E-learning reinforcement activities are interactive learning exercises in various formats — grouping, question-answer, fill-in-the-blank, true/false, or gamified games — designed to test and consolidate learner knowledge during the course, not just at the end.
Unlike a final test, which covers all the content of a module or complete course, each reinforcement activity focuses on a specific concept: the key element the learner needs to internalize before continuing. This makes them intelligent checkpoints that improve both retention and learner engagement throughout the learning journey.
The science of learning supports their use. According to Ebbinghaus’s forgetting curve, without active review we can forget the majority of what we’ve learned within the first 24–48 hours. Reinforcement activities act as that review: by forcing learners to actively retrieve information (active recall), neural connections are strengthened and long-term retention improves. Studies in cognitive psychology, such as those by Roediger and Karpicke (2006), show that actively retrieving information produces up to twice the retention compared to simply re-reading the same content.
We can include reinforcement activities at three moments within an e-learning course:
If your course aims to start from each learner’s actual level, diagnostic activities are the first step. Placed at the beginning of the course or a module, they help identify which concepts participants already master and which need more depth. The most common formats for this purpose are multiple-choice questionnaires and true/false exercises, which provide quick and clear measurement. In employee training activities, this type of prior diagnosis is especially valuable for personalizing learning paths in teams with heterogeneous skill levels.

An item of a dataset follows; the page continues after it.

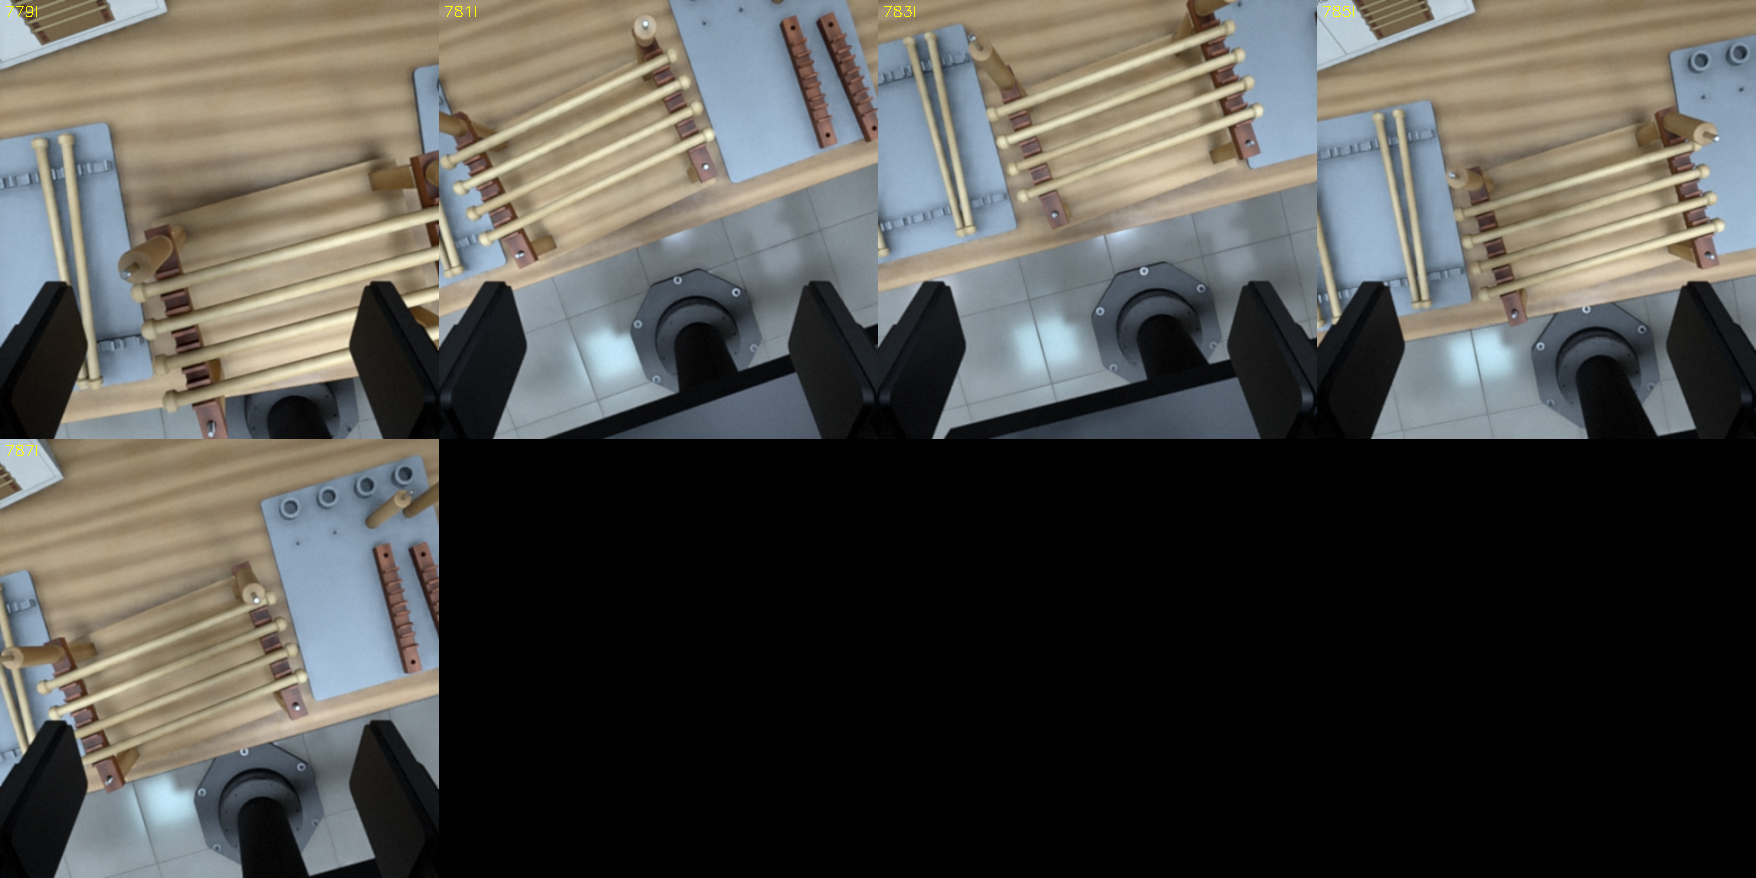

If the course objective is to change behaviors or break incorrect prior learning, true/false activities are particularly effective. By presenting the learner with a statement they believe to be true — but which the course will challenge — a cognitive tension is created that increases attention and predisposes toward change. This technique works very well in compliance, safety, or cultural change training, where myths and resistance are the main obstacles to learning.
Branching scenarios are also a very powerful option for this objective: the learner makes a decision and sees the consequences, allowing them to learn from mistakes in a safe environment.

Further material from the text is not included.